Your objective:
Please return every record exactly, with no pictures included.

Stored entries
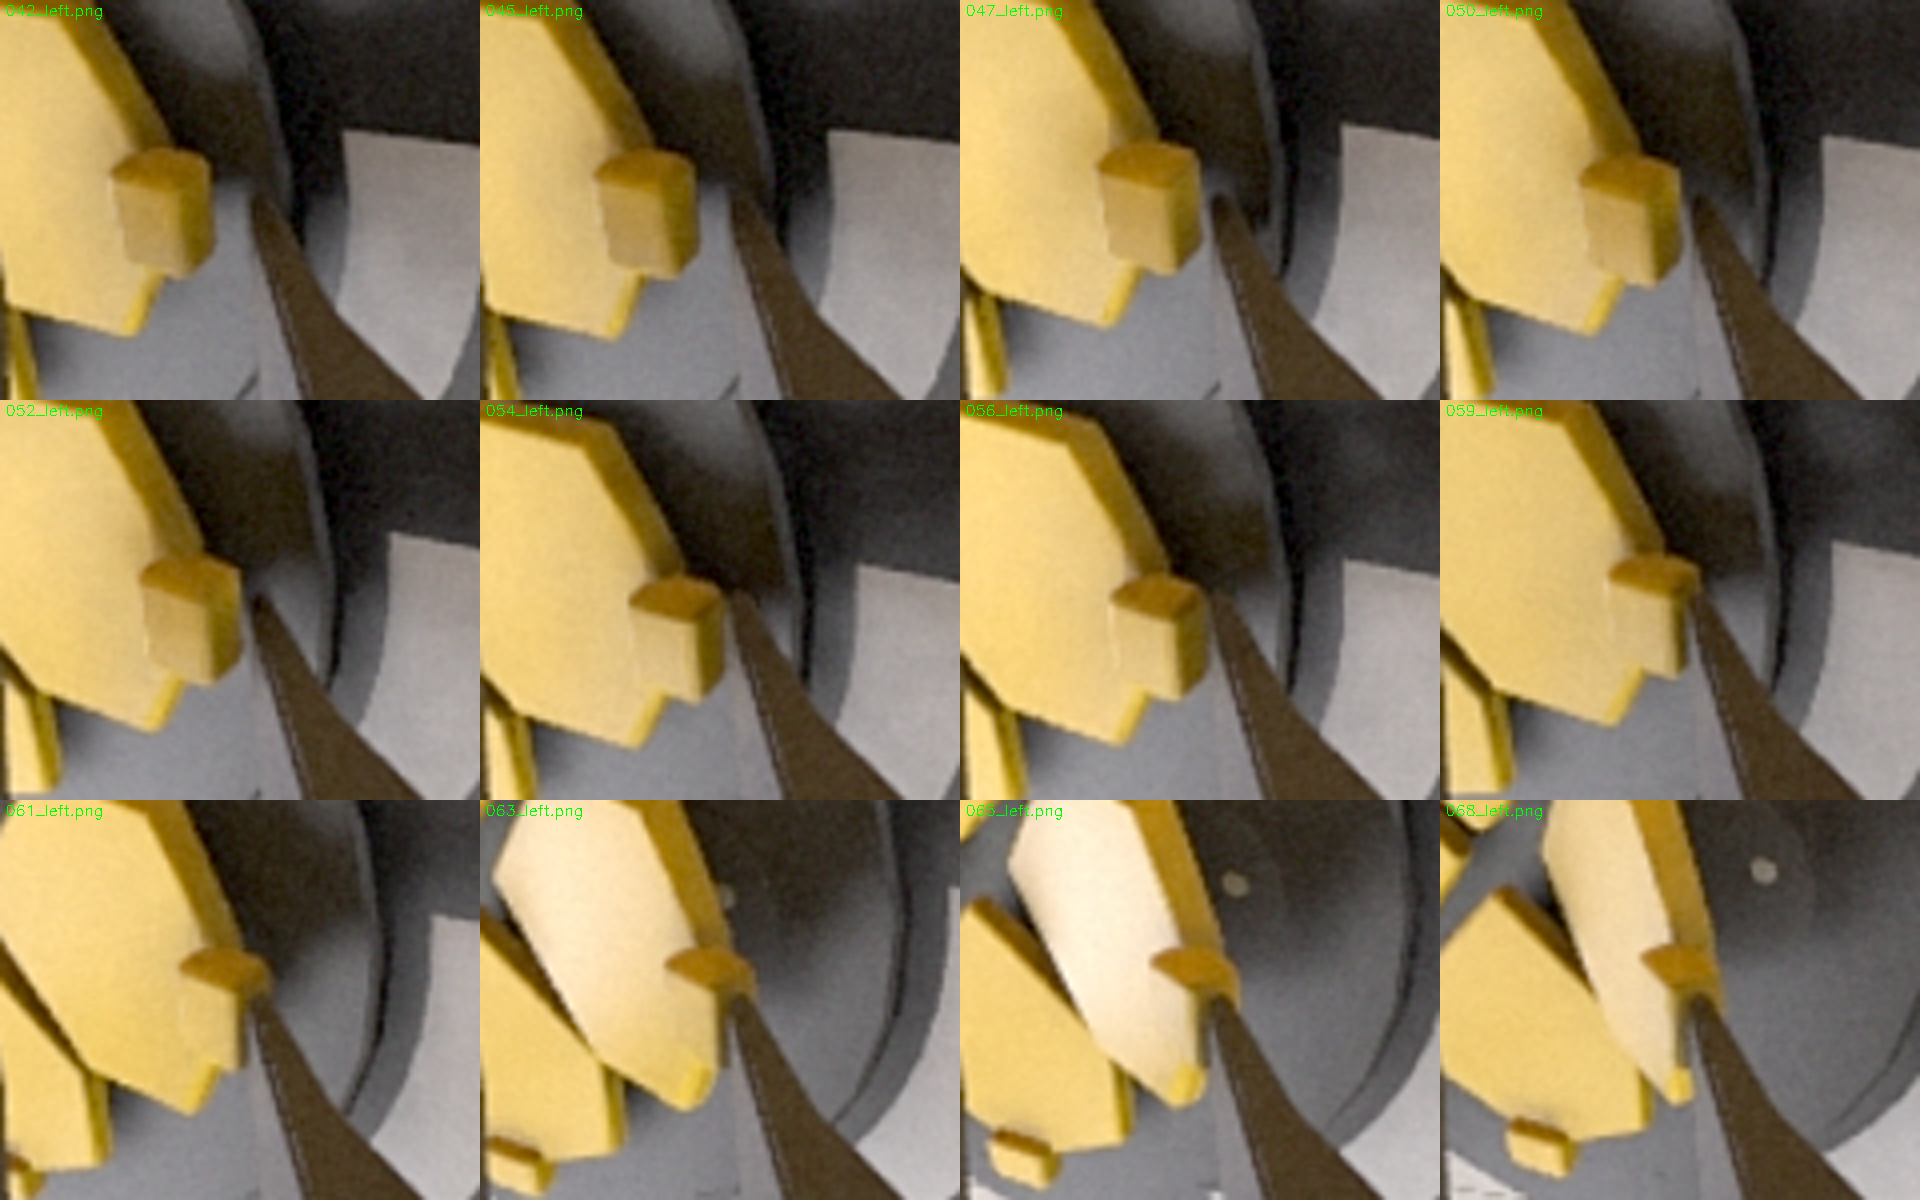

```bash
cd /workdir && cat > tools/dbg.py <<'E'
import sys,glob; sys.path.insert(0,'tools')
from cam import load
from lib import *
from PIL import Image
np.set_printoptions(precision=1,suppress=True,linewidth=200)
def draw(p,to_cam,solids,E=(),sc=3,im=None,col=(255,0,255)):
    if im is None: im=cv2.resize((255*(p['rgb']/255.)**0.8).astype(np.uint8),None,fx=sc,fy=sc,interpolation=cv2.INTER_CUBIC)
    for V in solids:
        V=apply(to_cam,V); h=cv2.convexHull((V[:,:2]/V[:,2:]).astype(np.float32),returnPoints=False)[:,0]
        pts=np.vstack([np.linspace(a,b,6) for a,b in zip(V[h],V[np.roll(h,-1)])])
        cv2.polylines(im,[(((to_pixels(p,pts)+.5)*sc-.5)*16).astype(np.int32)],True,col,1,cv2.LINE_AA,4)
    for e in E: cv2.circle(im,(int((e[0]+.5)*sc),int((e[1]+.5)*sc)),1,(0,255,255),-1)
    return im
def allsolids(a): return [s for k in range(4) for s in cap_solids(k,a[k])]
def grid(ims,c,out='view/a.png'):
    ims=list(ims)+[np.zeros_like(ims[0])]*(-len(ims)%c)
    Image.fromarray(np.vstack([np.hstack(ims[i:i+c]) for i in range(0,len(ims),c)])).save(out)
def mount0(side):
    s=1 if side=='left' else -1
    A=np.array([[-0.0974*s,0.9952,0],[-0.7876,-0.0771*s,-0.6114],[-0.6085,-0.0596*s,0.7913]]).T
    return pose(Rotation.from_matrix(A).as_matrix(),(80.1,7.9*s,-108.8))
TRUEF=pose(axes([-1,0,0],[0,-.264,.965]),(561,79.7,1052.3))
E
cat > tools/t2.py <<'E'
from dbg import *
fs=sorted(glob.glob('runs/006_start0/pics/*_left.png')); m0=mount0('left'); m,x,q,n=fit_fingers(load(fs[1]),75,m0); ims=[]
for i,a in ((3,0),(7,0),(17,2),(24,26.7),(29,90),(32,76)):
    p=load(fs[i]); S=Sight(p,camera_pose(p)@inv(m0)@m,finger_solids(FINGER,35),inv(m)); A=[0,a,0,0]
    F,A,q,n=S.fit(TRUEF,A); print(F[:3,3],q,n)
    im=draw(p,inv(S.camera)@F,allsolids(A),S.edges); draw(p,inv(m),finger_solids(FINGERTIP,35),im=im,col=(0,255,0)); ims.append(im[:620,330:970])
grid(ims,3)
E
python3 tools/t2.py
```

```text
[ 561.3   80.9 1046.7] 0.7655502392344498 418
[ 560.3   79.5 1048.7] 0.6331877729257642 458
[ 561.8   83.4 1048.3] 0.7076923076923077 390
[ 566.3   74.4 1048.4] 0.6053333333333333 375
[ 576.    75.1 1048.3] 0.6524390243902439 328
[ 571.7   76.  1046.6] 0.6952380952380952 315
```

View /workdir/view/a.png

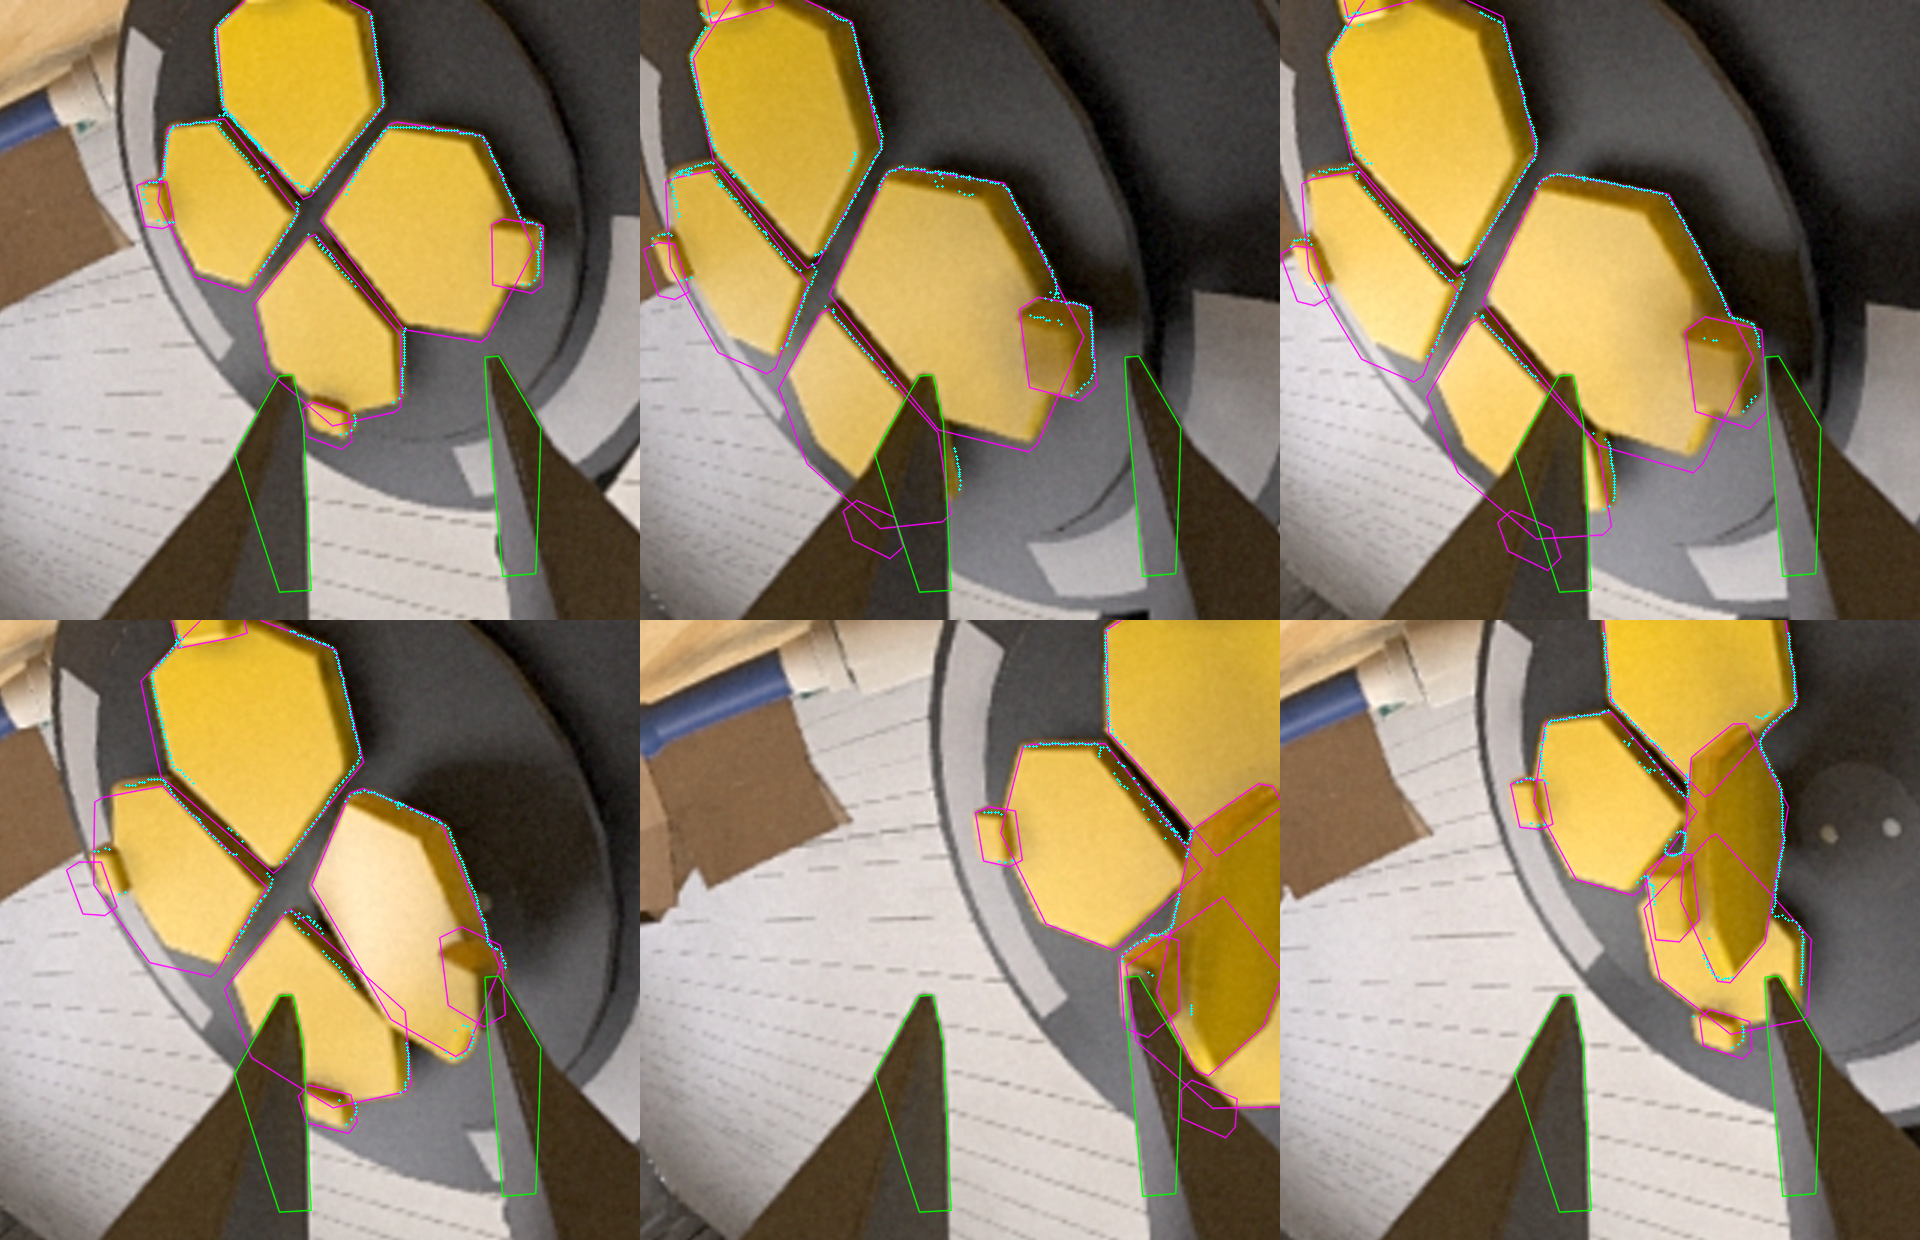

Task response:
```bash
cd /workdir && cat > tools/dbg.py <<'E'
import sys,glob; sys.path.insert(0,'tools')
from cam import load
from lib import *
from PIL import Image
np.set_printoptions(precision=1,suppress=True,linewidth=200)
def draw(p,to_cam,solids,E=(),sc=3,im=None,col=(255,0,255)):
    if im is None: im=cv2.resize((255*(p['rgb']/255.)**0.8).astype(np.uint8),None,fx=sc,fy=sc,interpolation=cv2.INTER_CUBIC)
    for V in solids:
        V=apply(to_cam,V); h=cv2.convexHull((V[:,:2]/V[:,2:]).astype(np.float32),returnPoints=False)[:,0]
        pts=np.vstack([np.linspace(a,b,6) for a,b in zip(V[h],V[np.roll(h,-1)])])
        cv2.polylines(im,[(((to_pixels(p,pts)+.5)*sc-.5)*16).astype(np.int32)],True,col,1,cv2.LINE_AA,4)
    for e in E: cv2.circle(im,(int((e[0]+.5)*sc),int((e[1]+.5)*sc)),1,(0,255,255),-1)
    return im
def allsolids(a): return [s for k in range(4) for s in cap_solids(k,a[k])]
def grid(ims,c,out='view/a.png'):
    ims=list(ims)+[np.zeros_like(ims[0])]*(-len(ims)%c)
    Image.fromarray(np.vstack([np.hstack(ims[i:i+c]) for i in range(0,len(ims),c)])).save(out)
def mount0(side):
    s=1 if side=='left' else -1
    A=np.array([[-0.0974*s,0.9952,0],[-0.7876,-0.0771*s,-0.6114],[-0.6085,-0.0596*s,0.7913]]).T
    return pose(Rotation.from_matrix(A).as_matrix(),(80.1,7.9*s,-108.8))
TRUEF=pose(axes([-1,0,0],[0,-.264,.965]),(561,79.7,1052.3))
E
cat > tools/t2.py <<'E'
from dbg import *
fs=sorted(glob.glob('runs/006_start0/pics/*_left.png')); m0=mount0('left'); m,x,q,n=fit_fingers(load(fs[1]),75,m0); ims=[]
for i,a in ((3,0),(7,0),(17,2),(24,26.7),(29,90),(32,76)):
    p=load(fs[i]); S=Sight(p,camera_pose(p)@inv(m0)@m,finger_solids(FINGER,35),inv(m)); A=[0,a,0,0]
    F,A,q,n=S.fit(TRUEF,A); print(F[:3,3],q,n)
    im=draw(p,inv(S.camera)@F,allsolids(A),S.edges); draw(p,inv(m),finger_solids(FINGERTIP,35),im=im,col=(0,255,0)); ims.append(im[:620,330:970])
grid(ims,3)
E
python3 tools/t2.py
```

```text
[ 561.3   80.9 1046.7] 0.7655502392344498 418
[ 560.3   79.5 1048.7] 0.6331877729257642 458
[ 561.8   83.4 1048.3] 0.7076923076923077 390
[ 566.3   74.4 1048.4] 0.6053333333333333 375
[ 576.    75.1 1048.3] 0.6524390243902439 328
[ 571.7   76.  1046.6] 0.6952380952380952 315
```

View /workdir/view/a.png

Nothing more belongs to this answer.